The Arousing of Thought

CHAPTER I

The Arousing of Thought

Among other convictions formed in my common  presence during my responsible, peculiarly composed life, there is one such also—an indubitable conviction—that always and everywhere on the earth, among people of every degree of development of understanding and of every form of manifestation of the factors which engender in their individuality all kinds of ideals, there is acquired the tendency, when beginning anything new, unfailingly to pronounce aloud or, if not aloud, at least mentally, that definite utterance understandable to every even quite illiterate person, which in different epochs has been formulated variously and in our day is formulated in the following words: “In the name of the Father and of the Son and in the name of the Holy Ghost. Amen.”

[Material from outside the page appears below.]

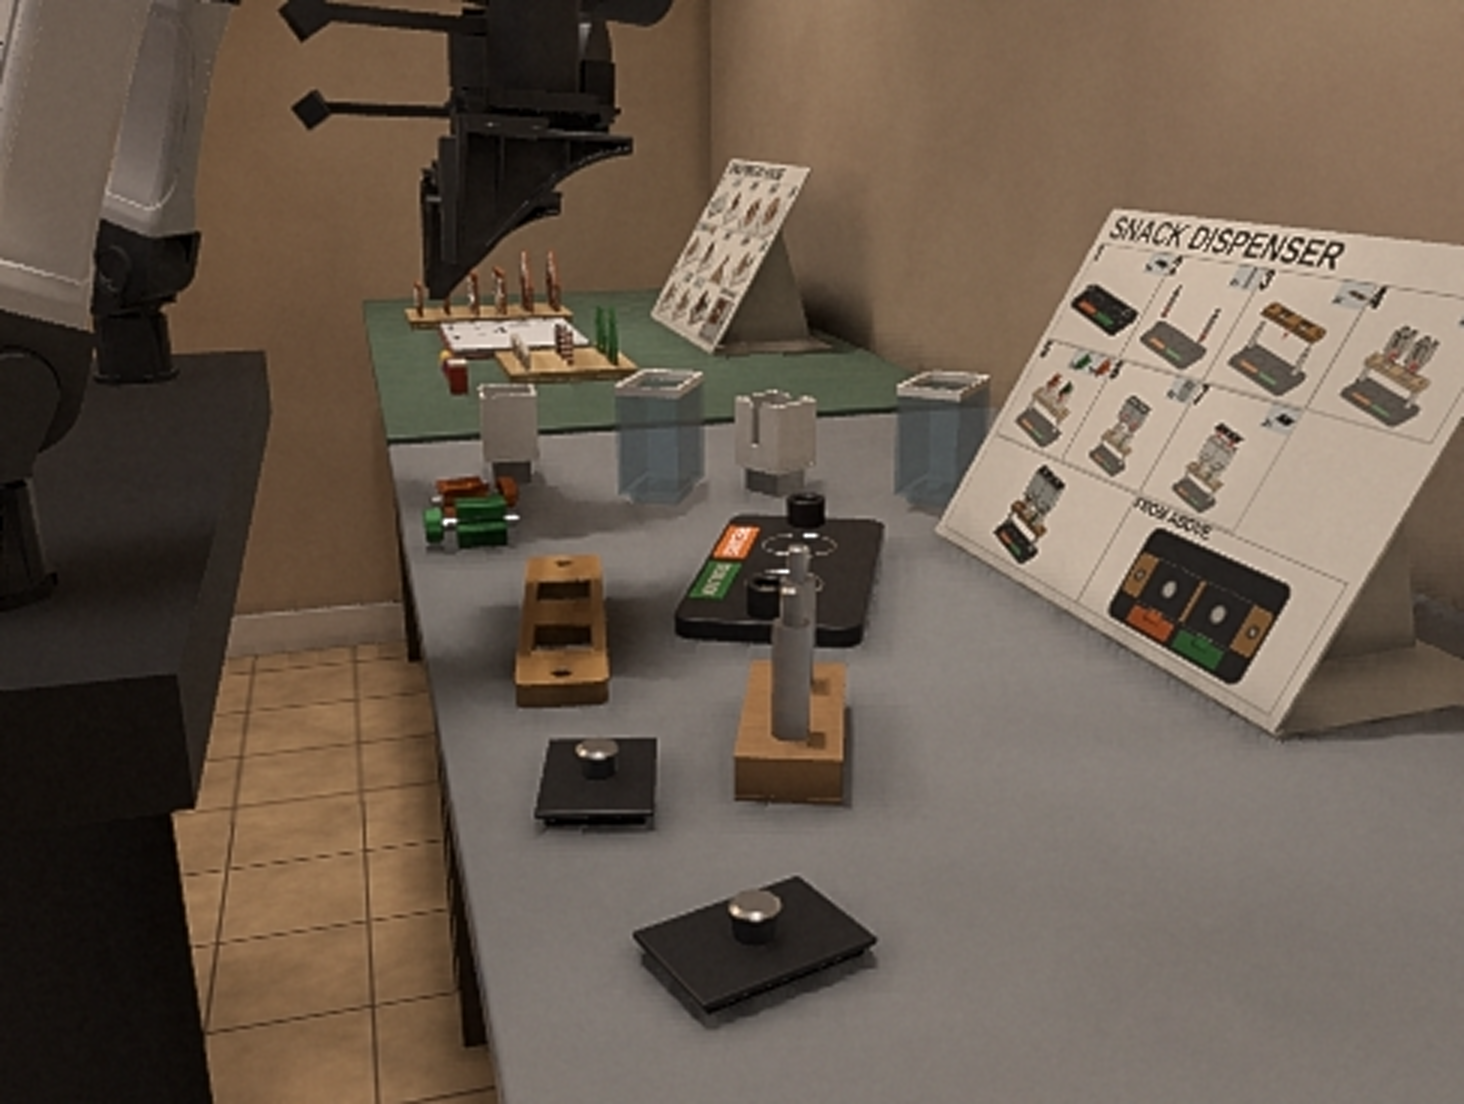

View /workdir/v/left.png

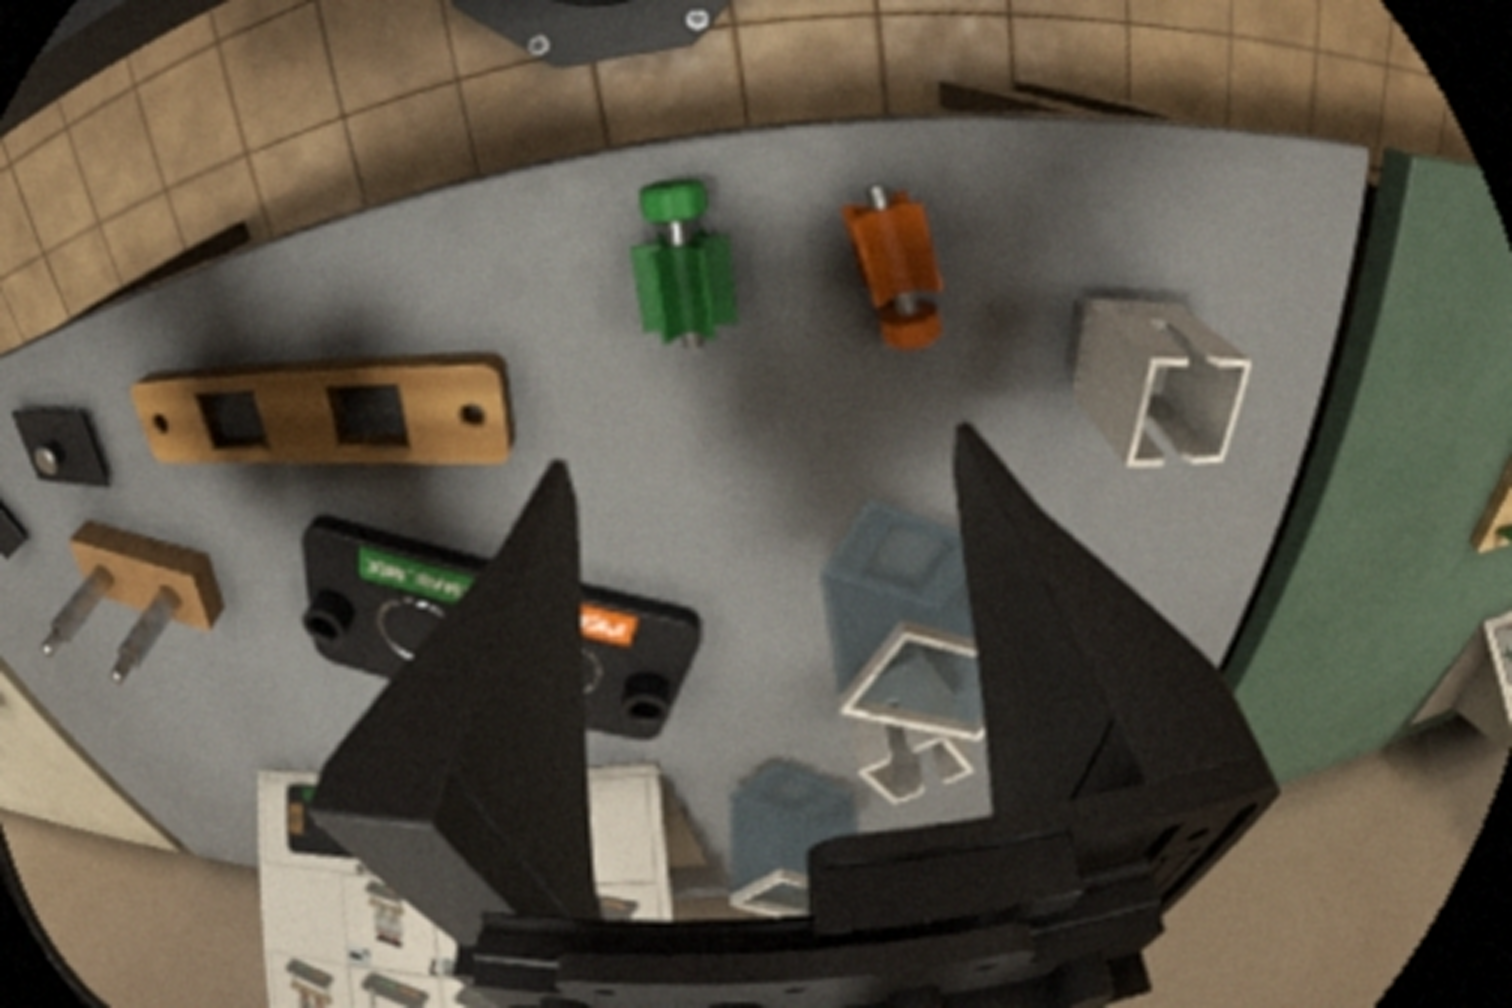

That is why I now, also, setting forth on this venture quite new for me, namely, authorship, begin by pronouncing this utterance and moreover pronounce it not only aloud, but even very distinctly and with a full, as the ancient Toulousites defined it, “wholly-manifested intonation”—of course with that fullness which can arise in my entirety only from data already formed and thoroughly rooted in me for such a manifestation; data which are in general formed in the nature of man, by the way, during his preparatory age, and later, during his responsible life engender in him the ability for the manifestation of the nature and vivifyingness of such an intonation.

Having thus begun, I can now be quite at ease, and should even, according to the notions of religious morality existing among contemporary people, be beyond all doubt assured that everything further in this new venture of mine will now proceed, as is said, “like a pianola.”